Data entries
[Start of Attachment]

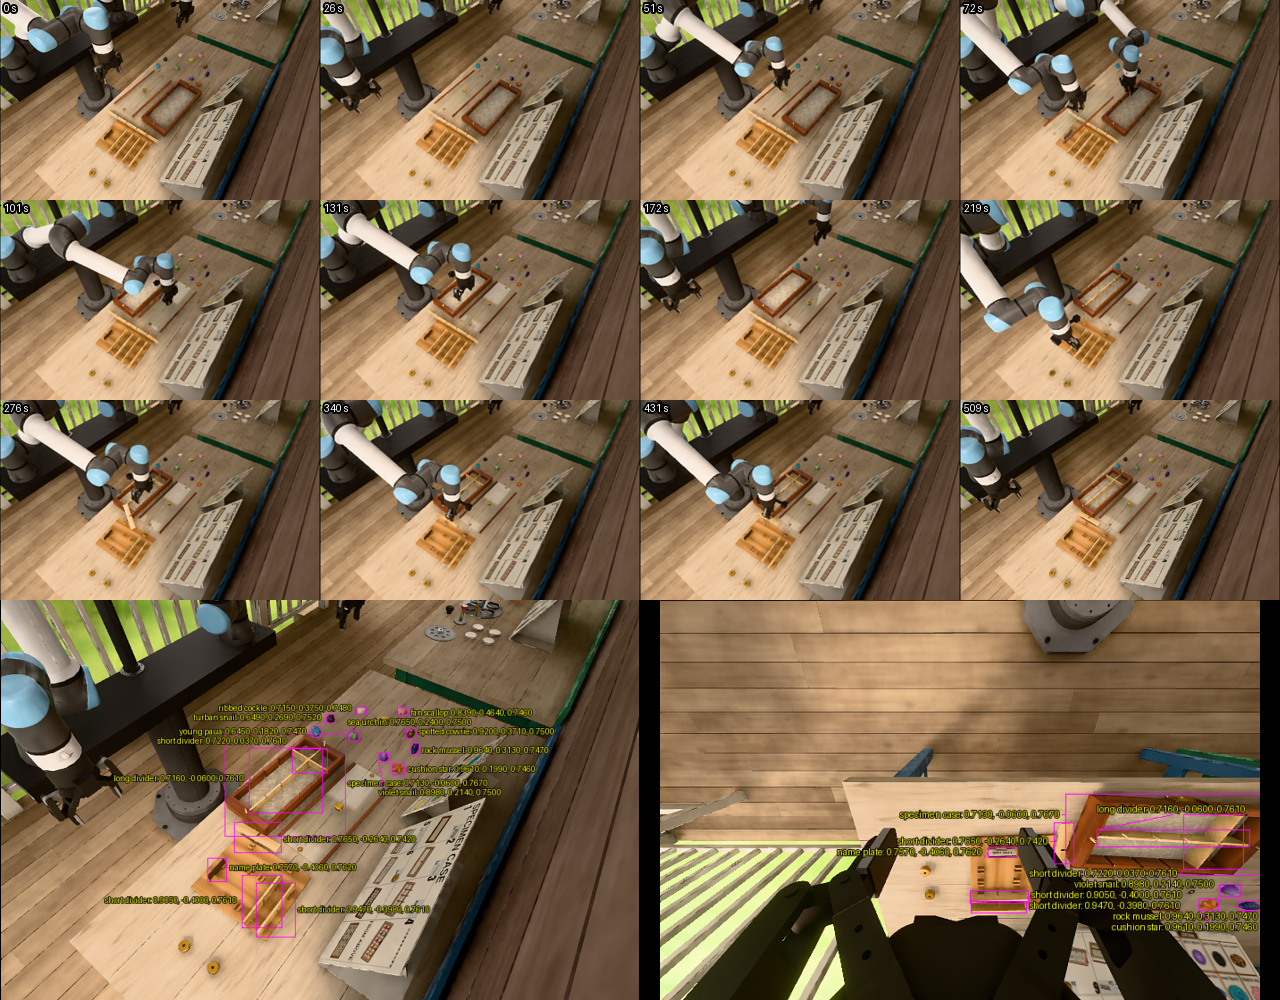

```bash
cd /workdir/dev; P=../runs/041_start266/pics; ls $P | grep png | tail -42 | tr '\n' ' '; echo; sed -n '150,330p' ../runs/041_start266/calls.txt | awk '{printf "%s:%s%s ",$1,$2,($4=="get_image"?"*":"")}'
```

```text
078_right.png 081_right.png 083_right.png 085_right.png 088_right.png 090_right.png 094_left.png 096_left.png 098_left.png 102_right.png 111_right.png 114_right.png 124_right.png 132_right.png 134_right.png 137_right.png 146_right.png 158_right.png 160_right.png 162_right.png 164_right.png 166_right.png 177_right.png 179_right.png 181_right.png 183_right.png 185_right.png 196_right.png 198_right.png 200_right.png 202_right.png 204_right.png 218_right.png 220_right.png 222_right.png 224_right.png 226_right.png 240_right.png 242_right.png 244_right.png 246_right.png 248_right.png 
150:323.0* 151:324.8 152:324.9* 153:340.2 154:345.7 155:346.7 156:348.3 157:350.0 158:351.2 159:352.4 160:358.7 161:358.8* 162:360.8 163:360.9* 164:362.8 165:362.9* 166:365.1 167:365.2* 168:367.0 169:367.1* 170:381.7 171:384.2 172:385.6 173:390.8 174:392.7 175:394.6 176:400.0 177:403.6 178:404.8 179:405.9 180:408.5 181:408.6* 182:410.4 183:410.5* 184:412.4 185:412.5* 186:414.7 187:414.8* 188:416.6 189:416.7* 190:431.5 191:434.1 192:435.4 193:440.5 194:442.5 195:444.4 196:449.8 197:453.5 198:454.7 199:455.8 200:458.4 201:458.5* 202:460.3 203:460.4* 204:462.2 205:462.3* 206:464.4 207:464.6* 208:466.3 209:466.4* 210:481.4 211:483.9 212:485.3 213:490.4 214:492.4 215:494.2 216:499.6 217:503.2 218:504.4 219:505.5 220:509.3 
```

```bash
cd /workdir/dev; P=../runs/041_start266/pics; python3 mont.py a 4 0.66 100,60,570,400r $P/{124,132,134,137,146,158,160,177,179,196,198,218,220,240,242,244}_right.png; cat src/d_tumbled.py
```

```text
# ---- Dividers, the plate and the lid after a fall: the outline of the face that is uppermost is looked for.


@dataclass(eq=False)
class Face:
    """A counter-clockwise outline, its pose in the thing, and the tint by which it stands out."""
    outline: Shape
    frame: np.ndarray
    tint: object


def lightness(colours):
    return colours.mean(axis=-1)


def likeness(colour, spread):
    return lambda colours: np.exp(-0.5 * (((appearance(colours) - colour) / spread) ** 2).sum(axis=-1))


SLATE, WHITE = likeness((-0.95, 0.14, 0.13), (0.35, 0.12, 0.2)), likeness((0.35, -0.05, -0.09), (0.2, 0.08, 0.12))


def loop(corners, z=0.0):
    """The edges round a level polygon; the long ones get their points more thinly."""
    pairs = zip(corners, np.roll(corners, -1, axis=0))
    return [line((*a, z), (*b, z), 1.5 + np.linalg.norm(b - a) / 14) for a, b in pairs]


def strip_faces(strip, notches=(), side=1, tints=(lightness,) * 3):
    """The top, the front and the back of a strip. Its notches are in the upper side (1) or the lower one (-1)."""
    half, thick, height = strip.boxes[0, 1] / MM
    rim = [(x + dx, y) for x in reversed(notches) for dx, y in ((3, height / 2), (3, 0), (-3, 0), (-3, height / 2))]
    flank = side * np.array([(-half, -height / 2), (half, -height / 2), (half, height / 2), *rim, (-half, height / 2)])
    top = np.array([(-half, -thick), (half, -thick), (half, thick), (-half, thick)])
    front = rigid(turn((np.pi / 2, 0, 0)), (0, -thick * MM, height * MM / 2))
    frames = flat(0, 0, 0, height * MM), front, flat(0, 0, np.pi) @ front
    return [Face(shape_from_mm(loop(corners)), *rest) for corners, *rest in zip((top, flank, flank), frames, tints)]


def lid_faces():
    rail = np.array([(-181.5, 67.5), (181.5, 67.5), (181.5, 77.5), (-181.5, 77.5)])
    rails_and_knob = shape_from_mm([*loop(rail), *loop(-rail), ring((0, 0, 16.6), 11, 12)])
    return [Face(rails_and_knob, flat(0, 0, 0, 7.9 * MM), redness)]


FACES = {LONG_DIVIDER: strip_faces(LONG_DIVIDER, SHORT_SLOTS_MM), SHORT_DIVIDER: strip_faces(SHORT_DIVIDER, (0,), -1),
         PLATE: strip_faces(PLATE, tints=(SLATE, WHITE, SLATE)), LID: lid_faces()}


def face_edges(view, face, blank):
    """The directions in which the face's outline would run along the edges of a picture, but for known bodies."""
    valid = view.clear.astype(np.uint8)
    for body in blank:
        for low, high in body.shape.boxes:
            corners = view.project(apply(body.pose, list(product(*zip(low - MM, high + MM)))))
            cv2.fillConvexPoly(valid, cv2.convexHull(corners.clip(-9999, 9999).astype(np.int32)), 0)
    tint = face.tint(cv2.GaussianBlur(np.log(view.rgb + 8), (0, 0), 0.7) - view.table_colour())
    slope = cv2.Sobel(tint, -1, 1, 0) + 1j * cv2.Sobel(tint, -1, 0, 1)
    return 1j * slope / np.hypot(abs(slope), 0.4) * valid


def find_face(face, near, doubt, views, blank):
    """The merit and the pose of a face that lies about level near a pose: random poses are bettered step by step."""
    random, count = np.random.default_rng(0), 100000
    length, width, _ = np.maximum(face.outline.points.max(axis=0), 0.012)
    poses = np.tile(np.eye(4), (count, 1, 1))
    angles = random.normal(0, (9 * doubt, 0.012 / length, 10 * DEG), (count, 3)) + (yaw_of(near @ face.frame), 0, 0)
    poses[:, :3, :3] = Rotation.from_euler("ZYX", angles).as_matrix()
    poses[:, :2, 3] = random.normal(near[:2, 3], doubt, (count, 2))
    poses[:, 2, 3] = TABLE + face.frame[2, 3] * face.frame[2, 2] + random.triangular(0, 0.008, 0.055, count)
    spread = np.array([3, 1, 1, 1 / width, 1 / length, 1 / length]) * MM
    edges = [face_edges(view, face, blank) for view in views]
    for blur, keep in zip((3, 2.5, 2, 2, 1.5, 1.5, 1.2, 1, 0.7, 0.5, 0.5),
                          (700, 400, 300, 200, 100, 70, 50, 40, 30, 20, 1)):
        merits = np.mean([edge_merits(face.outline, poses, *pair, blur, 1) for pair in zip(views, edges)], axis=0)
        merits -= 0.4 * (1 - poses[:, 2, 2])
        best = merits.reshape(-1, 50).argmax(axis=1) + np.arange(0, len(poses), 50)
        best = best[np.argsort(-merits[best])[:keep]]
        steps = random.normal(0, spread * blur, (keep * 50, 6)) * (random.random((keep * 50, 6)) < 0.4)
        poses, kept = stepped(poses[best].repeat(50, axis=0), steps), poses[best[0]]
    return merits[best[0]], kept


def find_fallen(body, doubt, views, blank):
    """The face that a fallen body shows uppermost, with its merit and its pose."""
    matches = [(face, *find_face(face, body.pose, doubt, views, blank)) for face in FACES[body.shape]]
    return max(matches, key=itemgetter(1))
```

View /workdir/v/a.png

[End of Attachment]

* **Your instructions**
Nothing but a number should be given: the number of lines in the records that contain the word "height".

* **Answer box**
5